Tenendo presente che i vasi sanguigni sono un determinante critico per la crescita del tumore in vivo, la cellula del vaso endoteliale è diventata un altro obiettivo importante per la terapia del cancro e sono stati sviluppati molti inibitori dell'angiogenesi con funzione di agenti terapeutici anticancro. Gli inibitori della tirosina-chinasi dei recettori per il VEGF e quelli della polimerizzazione della tubulina delle cellule endoteliali sembrano essere gli agenti candidati a dare i risultati clinici più rilevanti.

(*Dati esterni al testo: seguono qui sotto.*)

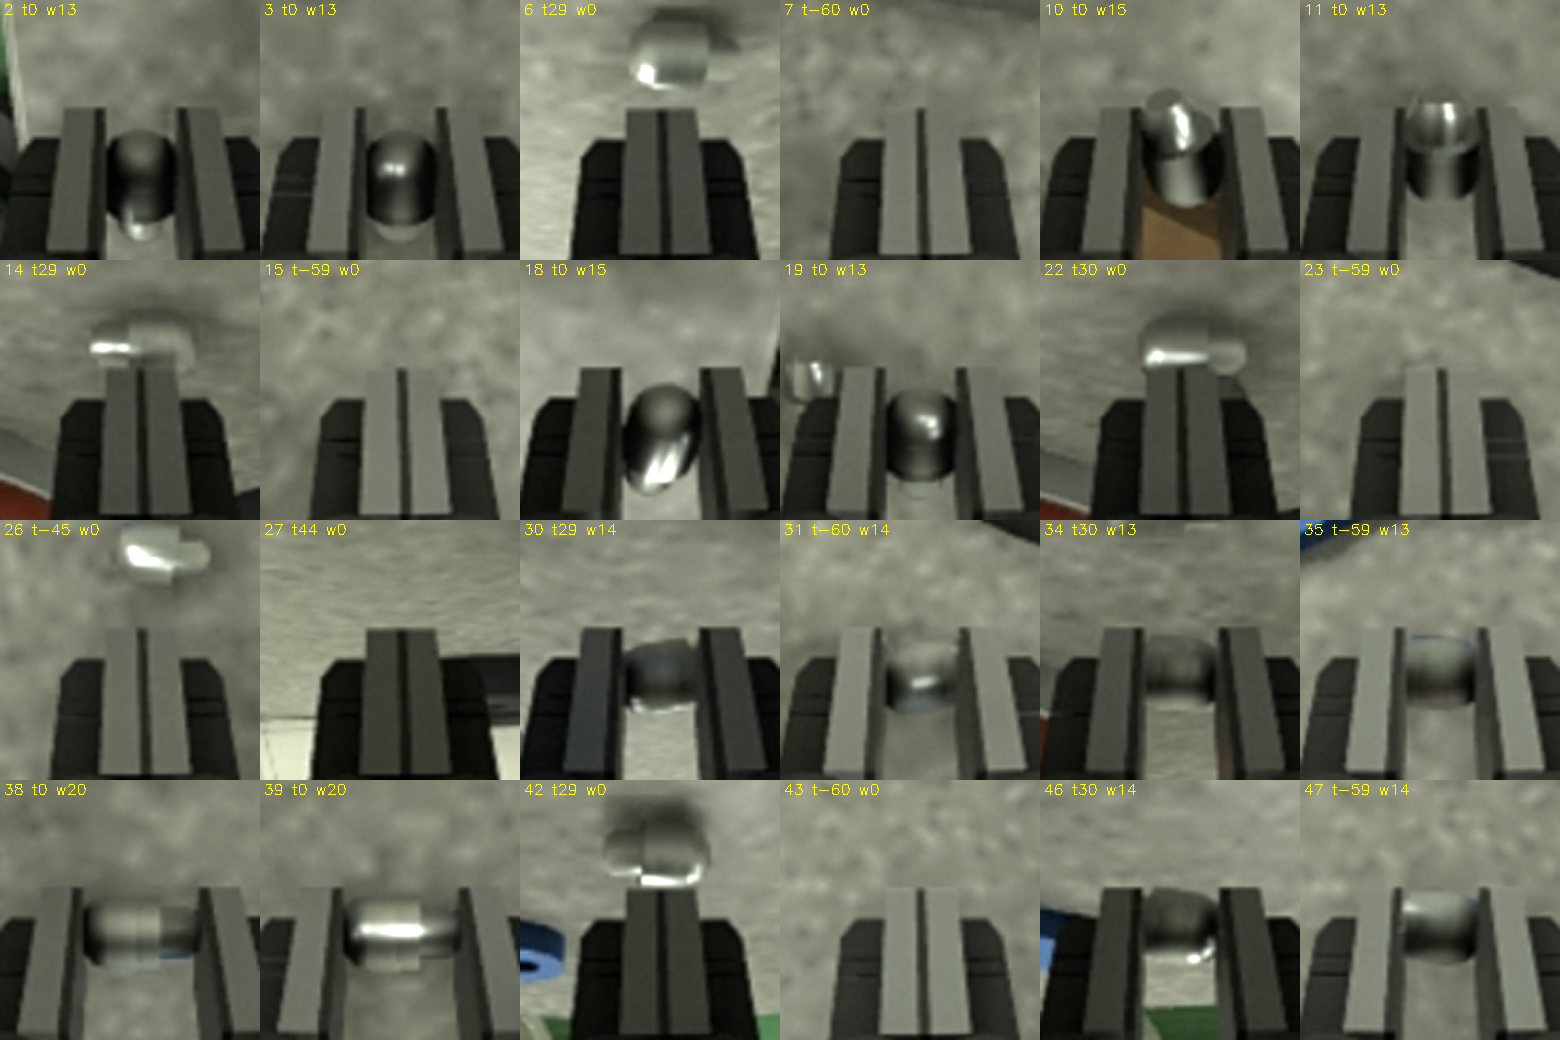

La ripresa della malattia, nonostante una buona risposta iniziale, è dovuta spesso all'insorgenza di una resistenza acquisita ai farmaci, reputata quindi come la causa principale del fallimento della terapia o di una scarsa prognosi a lungo termine. Si pensa che le cause che provocano una resistenza acquisita ai farmaci siano imputabili a diversi meccanismi che comprendono mutamenti genetici e metabolici nelle cellule target, incluso un deterioramento o una sovraespressione degli enzimi che metabolizzano il farmaco. Questo suggerisce che variazioni nelle attività enzimatiche possono influenzare notevolmente il risultato dell'approccio terapeutico. Tra i meccanismi di resistenza acquisita al farmaco, si stima che i sistemi che 'riparano' il DNA e che controllano il ciclo cellulare abbiano un ruolo determinante. Si ritiene che l'uso combinato di nuove tecnologie possa permettere una visione più completa delle basi genetiche e biologiche che conducono a manifestazioni di resistenza nelle cellule tumorali, con il vantaggio di poter modificare la strategia terapeutica in relazione alla responsività del paziente.
Quest'area della ricerca si sta sviluppando velocemente. Comunque, mentre la relazione tra il genotipo e il fenotipo enzimatico è nota per alcuni loci, ci sono ancora parecchie incertezze sull'attribuzione di uno specifico fenotipo a un dato genotipo per altri loci. Analisi di concordanza possono stabilire l'affidabilità e valori di predittività dei metodi di genotipizzazione rispetto ai metodi di fenotipizzazione. Una volta stabilita una buona correlazione, le analisi molecolari, relativamente più veloci e meno costose, possono fornire un metodo diagnostico efficace che attesti la capacità metabolica del paziente di biotrasformare i profarmaci in derivati efficaci e di neutralizzare quelli tossici.
Lo spettro di risposta farmacologica, in termini di resistenza o di intolleranza ai farmaci anticancro, è effettivamente uno dei maggiori problemi nel trattamento delle patologie neoplastiche. Molti degli agenti in uso clinico sono sottoposti a bioattivazione per diventare farmacologicamente attivi. Diverse attività enzimatiche coinvolte nel processo di biotrasformazione mostrano una importante gamma di variabilità tra individuo e individuo. Le alterazioni nei processi metabolici possono influenzare le caratteristiche farmacocinetiche del medicamento, indicendo mutamenti negli effetti terapeutici o tossicità al farmaco stesso o ai suoi derivati. Uno studio sul profilo farmacogenomico dei pazienti oncologici può quindi fornire utili basi genetiche per selezionare pazienti da sottoporre a uno specifico trattamento antineoplastico.